だから、今回の小学館の騒ぎは意味があります。

いや騒ぎにならないと「みなが知っている、やってはいけない失敗」にならず、また同じことを続けるのです。

逆に、日本式エリート教育をこなしてきた奴らは、この失敗は避けるようになると共に、その時は他の立場の日本式エリート達も(同類を)守らないばかりか、叩き始めるのです。

 

これは逆に言うと、一回目の失敗は「しょうがないな」と思う人らで、上の立場を形成しているのがこの国だと言うことです。

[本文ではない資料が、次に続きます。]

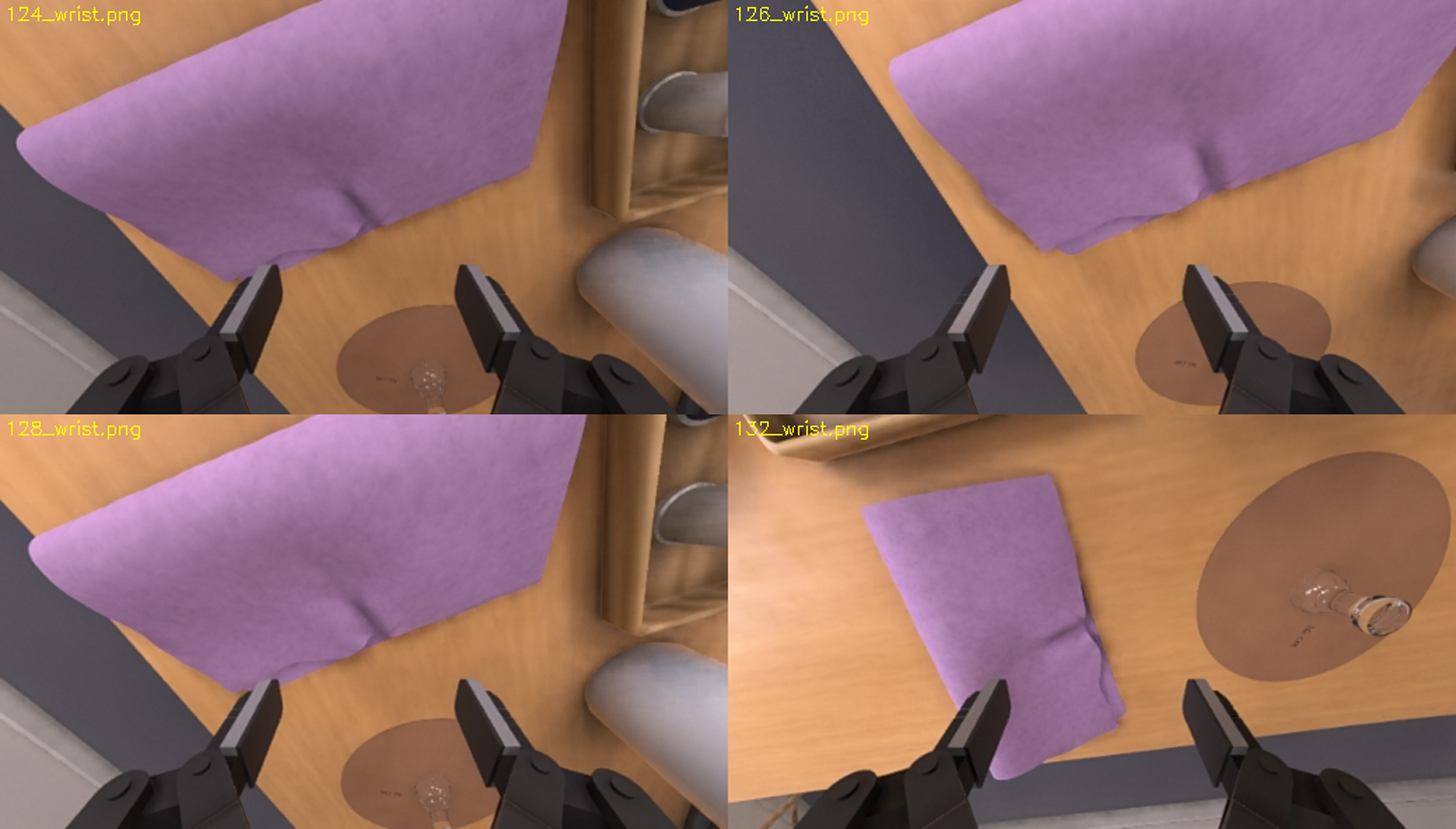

だから一回目の失敗には、この国は緩いのです。自分らが同じだからです。

 

私はこの慣例は愚かだと思っています。

一度目だって「考えれば分かるだろ」という事を失敗したのなら、責任を取るべきなのに、そうなってはいない。

ひろゆきさんも、原発事故の責任者が無罪になった時「他の国なら有罪だけどね」と言ってましたね。そうでしょうね。

 

前から言ってるけど、だからこの国は「人が死なないと、直らない国」だと言っているのです。

人が死んで初めて「よくないな。直そう」と直し始める国だからです。

だから、予期できて、防げた死を、一回は無視する国なのです。

それが原発のような大きなことなら、あのようなことが起きる。

いい加減、このあたりを考えて、直さないといけないでしょう。

 

だけど直らないでしょう。

さっき言ったように権力者は「もう決まった失敗をすること」が失敗だと思っているからです。本当に頭の悪い、だめな国です。

 

今回、自殺者が出ました。

残念ながら、これでも誰も責任を取らず、彼らは逃げ切ることでしょう。

でも無駄でもない。

これで、「一回目の失敗」を提示できたので、ここから今後は、少しであっても、よくなることが期待できるからです。

無駄にしないためにも、どうかこの事は覚えておいてください。世に中のためにとってもです。